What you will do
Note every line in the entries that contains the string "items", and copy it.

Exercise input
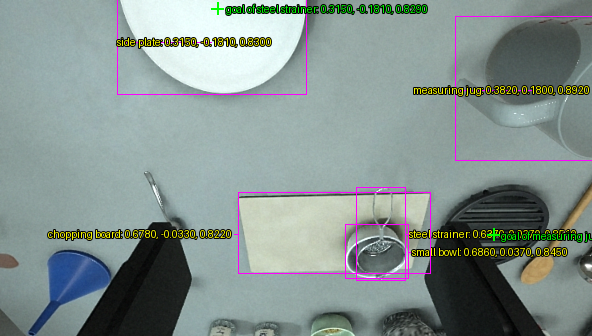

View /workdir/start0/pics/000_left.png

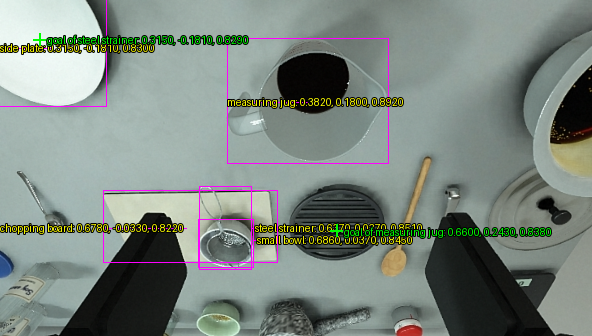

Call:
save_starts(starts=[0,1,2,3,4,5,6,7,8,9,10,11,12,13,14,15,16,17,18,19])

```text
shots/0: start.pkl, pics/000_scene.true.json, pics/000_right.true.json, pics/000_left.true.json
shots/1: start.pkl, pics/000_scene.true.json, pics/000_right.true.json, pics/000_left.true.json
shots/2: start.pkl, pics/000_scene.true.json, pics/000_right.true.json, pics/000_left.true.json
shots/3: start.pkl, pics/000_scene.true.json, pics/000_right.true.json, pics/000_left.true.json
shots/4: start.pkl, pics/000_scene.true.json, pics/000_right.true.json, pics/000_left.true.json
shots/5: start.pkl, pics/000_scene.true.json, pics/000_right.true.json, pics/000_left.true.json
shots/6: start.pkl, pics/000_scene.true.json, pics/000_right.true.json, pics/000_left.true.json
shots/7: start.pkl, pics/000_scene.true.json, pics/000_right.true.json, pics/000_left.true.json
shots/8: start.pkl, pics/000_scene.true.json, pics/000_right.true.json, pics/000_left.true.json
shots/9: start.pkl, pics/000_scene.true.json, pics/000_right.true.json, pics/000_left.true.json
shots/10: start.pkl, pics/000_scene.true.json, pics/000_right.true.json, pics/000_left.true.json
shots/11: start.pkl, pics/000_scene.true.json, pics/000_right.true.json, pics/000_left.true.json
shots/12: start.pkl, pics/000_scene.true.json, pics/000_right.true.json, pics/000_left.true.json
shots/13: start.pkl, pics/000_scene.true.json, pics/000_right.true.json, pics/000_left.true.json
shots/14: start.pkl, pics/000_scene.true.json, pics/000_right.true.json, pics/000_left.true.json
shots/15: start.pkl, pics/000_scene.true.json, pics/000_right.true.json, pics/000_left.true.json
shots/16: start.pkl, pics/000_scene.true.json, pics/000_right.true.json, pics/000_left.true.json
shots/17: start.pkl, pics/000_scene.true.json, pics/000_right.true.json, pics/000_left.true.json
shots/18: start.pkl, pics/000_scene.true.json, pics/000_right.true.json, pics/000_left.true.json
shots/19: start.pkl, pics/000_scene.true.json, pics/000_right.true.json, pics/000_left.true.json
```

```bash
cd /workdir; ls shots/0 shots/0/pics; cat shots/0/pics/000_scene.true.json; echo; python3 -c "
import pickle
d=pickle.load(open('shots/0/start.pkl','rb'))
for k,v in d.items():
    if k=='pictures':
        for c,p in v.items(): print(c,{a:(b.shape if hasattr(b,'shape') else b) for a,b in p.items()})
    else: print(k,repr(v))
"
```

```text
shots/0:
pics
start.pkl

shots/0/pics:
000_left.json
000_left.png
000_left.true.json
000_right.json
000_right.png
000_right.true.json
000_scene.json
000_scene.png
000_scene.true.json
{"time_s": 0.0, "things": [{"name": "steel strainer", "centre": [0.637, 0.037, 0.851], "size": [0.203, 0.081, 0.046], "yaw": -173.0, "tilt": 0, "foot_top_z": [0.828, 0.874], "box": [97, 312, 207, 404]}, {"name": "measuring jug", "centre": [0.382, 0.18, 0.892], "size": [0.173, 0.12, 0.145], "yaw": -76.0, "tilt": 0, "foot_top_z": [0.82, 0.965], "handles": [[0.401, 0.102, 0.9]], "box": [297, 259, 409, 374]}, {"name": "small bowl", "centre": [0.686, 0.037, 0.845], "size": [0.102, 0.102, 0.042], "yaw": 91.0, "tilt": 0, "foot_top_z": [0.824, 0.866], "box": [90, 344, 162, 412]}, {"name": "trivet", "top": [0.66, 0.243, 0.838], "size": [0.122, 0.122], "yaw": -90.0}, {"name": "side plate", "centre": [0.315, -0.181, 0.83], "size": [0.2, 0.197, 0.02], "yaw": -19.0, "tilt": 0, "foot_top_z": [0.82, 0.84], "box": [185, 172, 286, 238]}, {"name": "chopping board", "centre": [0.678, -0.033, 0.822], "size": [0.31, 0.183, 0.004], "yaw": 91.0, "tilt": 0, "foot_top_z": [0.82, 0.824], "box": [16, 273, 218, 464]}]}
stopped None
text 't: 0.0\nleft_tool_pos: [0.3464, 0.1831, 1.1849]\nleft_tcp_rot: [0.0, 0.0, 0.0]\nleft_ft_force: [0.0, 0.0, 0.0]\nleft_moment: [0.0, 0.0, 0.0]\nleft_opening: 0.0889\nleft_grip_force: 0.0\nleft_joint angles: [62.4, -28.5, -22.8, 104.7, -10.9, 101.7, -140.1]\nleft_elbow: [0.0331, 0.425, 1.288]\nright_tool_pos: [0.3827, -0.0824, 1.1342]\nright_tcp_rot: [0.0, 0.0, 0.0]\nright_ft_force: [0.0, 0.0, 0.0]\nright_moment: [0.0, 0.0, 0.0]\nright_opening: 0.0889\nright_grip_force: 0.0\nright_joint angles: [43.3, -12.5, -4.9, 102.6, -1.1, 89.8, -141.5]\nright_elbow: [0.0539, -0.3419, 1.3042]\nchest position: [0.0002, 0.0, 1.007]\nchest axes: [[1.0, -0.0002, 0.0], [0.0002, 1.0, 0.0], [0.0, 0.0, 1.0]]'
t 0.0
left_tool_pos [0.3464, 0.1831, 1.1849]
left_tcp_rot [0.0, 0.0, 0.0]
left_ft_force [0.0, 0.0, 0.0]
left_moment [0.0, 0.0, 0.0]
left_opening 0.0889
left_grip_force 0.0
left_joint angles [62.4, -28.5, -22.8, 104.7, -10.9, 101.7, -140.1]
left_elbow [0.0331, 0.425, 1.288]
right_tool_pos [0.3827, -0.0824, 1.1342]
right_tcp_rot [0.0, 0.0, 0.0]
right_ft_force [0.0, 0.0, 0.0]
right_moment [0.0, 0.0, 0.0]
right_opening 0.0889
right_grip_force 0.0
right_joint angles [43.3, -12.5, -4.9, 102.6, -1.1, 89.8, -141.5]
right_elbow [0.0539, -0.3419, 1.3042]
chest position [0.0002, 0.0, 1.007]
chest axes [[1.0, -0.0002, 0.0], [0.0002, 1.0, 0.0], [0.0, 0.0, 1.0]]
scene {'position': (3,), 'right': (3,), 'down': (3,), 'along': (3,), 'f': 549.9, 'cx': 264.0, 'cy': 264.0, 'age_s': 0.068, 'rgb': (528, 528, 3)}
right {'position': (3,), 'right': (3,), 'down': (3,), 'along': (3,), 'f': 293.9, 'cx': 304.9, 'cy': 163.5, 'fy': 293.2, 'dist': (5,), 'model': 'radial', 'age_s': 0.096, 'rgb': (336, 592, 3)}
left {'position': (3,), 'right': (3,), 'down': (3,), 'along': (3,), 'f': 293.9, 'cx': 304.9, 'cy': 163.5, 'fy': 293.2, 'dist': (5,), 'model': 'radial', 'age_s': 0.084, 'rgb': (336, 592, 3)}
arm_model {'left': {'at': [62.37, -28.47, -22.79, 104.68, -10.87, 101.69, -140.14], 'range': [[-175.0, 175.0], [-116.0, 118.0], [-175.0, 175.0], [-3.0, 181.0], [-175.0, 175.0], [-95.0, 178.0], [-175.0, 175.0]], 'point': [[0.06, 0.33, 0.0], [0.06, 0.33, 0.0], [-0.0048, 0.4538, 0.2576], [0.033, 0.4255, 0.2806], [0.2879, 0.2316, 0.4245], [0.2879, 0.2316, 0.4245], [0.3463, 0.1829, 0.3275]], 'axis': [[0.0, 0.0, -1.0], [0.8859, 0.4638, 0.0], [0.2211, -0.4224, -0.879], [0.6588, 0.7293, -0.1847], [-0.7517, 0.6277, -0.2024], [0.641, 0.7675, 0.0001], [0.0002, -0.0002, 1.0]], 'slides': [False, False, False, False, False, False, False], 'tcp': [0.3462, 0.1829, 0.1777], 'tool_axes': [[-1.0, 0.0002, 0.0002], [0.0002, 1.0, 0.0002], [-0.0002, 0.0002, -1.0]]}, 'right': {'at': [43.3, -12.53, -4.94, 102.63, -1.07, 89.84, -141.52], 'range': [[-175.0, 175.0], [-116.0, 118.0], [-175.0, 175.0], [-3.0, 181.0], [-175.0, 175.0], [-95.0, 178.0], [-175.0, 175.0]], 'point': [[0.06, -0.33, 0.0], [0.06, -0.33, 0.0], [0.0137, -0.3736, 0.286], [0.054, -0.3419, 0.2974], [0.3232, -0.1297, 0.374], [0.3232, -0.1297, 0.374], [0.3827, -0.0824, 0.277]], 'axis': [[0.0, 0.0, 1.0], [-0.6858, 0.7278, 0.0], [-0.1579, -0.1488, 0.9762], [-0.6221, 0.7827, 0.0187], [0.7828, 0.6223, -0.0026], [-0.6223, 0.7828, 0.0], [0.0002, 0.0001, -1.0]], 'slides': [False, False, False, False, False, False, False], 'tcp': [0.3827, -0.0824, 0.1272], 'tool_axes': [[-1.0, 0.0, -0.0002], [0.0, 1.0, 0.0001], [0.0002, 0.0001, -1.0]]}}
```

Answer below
for k,v in d.items():
        for c,p in v.items(): print(c,{a:(b.shape if hasattr(b,'shape') else b) for a,b in p.items()})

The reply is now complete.